The House of Representatives sent Donald Trump’s “Big, Beautiful Bill” to the president for his signature Thursday after a record-setting and emotional debate over a piece of legislation that will be felt across the economy for years to come.
The final vote was 218-214, with just two Republicans voting no in the end.
House Speaker Mike Johnson whittled down a list of over two dozen GOP holdouts who were objecting to the bill as recently as Wednesday to just Reps. Thomas Massie of Kentucky and Brian Fitzpatrick of Pennsylvania.
White House Press Secretary Karoline Leavitt quickly announced after the vote ended that Trump would sign the bill on Friday at 5 p.m. ET at a White House ceremony, adding “this bill is going to create an economic boom for the United States of America.”
The approval came after a pressure campaign from the White House and yet another all-night session on Capitol Hill that satisfied Republican holdouts concerned about the multitrillion-dollar price tag and healthcare cuts.

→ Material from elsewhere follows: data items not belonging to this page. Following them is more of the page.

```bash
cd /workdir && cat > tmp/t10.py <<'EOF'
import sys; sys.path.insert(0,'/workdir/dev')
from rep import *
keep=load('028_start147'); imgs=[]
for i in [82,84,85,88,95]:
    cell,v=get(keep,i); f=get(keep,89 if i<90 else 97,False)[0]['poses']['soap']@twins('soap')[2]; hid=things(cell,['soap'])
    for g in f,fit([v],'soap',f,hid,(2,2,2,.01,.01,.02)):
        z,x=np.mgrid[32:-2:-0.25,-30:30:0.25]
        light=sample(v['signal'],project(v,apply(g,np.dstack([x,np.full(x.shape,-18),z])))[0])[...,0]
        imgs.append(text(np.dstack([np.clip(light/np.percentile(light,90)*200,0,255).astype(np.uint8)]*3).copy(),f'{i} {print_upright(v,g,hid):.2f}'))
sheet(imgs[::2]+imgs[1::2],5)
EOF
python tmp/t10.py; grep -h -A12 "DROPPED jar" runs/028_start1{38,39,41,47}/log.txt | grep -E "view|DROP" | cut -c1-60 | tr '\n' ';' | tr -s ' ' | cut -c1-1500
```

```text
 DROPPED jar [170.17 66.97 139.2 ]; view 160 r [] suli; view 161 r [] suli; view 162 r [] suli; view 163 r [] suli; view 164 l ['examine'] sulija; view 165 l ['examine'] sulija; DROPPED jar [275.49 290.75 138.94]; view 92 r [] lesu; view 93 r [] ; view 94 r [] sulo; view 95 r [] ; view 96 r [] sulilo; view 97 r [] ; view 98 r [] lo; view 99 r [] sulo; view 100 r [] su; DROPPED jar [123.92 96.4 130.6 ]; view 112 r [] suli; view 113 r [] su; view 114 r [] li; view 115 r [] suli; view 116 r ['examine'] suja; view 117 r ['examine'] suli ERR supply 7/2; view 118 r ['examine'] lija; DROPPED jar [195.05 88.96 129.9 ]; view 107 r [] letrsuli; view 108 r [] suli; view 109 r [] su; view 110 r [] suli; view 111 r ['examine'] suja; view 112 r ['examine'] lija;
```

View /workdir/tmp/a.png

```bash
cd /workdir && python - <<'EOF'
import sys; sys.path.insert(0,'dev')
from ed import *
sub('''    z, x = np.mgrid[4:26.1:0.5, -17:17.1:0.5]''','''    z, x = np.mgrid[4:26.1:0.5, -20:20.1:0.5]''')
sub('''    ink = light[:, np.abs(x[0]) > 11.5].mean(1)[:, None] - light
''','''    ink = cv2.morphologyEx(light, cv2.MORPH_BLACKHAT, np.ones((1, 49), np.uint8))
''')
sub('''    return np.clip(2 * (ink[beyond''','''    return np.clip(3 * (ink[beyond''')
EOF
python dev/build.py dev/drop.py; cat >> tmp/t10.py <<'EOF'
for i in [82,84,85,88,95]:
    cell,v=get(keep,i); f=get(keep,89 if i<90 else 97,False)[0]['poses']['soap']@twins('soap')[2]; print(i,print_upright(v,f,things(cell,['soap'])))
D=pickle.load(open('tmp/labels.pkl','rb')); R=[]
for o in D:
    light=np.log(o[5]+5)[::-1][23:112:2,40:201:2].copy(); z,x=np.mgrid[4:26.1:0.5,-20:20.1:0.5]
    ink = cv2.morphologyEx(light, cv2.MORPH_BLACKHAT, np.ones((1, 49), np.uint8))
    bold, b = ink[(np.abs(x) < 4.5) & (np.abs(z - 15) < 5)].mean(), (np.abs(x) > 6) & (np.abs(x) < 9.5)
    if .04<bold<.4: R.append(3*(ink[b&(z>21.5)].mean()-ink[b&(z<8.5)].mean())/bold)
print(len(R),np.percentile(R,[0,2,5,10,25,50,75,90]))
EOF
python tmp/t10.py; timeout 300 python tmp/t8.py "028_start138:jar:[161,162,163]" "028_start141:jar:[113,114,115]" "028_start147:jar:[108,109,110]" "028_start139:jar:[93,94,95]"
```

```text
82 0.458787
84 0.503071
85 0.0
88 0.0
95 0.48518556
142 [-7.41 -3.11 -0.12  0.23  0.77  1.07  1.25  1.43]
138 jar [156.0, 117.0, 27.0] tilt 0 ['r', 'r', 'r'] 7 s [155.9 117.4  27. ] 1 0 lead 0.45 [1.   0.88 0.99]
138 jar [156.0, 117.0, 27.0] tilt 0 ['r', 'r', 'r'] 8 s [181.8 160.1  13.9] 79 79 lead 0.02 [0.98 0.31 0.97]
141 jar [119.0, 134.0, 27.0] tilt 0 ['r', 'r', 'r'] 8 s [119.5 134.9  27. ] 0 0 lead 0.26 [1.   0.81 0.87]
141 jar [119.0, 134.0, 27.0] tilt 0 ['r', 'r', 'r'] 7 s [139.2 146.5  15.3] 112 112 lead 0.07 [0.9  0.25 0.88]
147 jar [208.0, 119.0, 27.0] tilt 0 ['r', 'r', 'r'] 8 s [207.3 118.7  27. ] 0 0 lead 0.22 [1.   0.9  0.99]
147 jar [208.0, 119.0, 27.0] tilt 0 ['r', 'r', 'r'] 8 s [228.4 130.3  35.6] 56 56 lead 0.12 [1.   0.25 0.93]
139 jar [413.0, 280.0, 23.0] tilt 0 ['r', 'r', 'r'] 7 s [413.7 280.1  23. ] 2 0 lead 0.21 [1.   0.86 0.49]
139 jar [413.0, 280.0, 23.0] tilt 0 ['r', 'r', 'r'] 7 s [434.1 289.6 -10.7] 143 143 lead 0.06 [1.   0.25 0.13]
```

The vote also came after Democratic Minority Leader Hakeem Jeffries held the floor — for what C-SPAN confirmed was a new length record — to lambast the bill for more than eight hours. He said that he spoke so that the final vote would happen “in the light of day” and at another point calling the legislation a “crime scene.”
But Johnson and his colleagues celebrated final passage soon after Jeffries yielded, with the House speaker saying just before the vote commenced that “this day is a hugely important one” and describing it as part of a long list of recent Trump wins.
He and his colleagues soaked in a victory many were skeptical could ever happen — the weaving together of a wide array of Republican priorities into a single bill and sending it to Trump before his self-imposed July 4 deadline.
What in the end appears to have allowed Johnson to move many of these recalcitrant lawmakers into the yes column were not any changes to the bill itself — today’s vote approved the 870-page bill that passed the Senate earlier this week with zero changes — but with promises from Trump of things like executive actions to address their concerns.
Read more: Taxes, energy, and healthcare: 3 ways Senate’s Trump megabill impacts the business world
The back-and-forth Thursday was just the latest twist in days of negotiations over a reconciliation package that is set to reshape large swathes of the US economy, especially in areas of taxes, energy, and healthcare.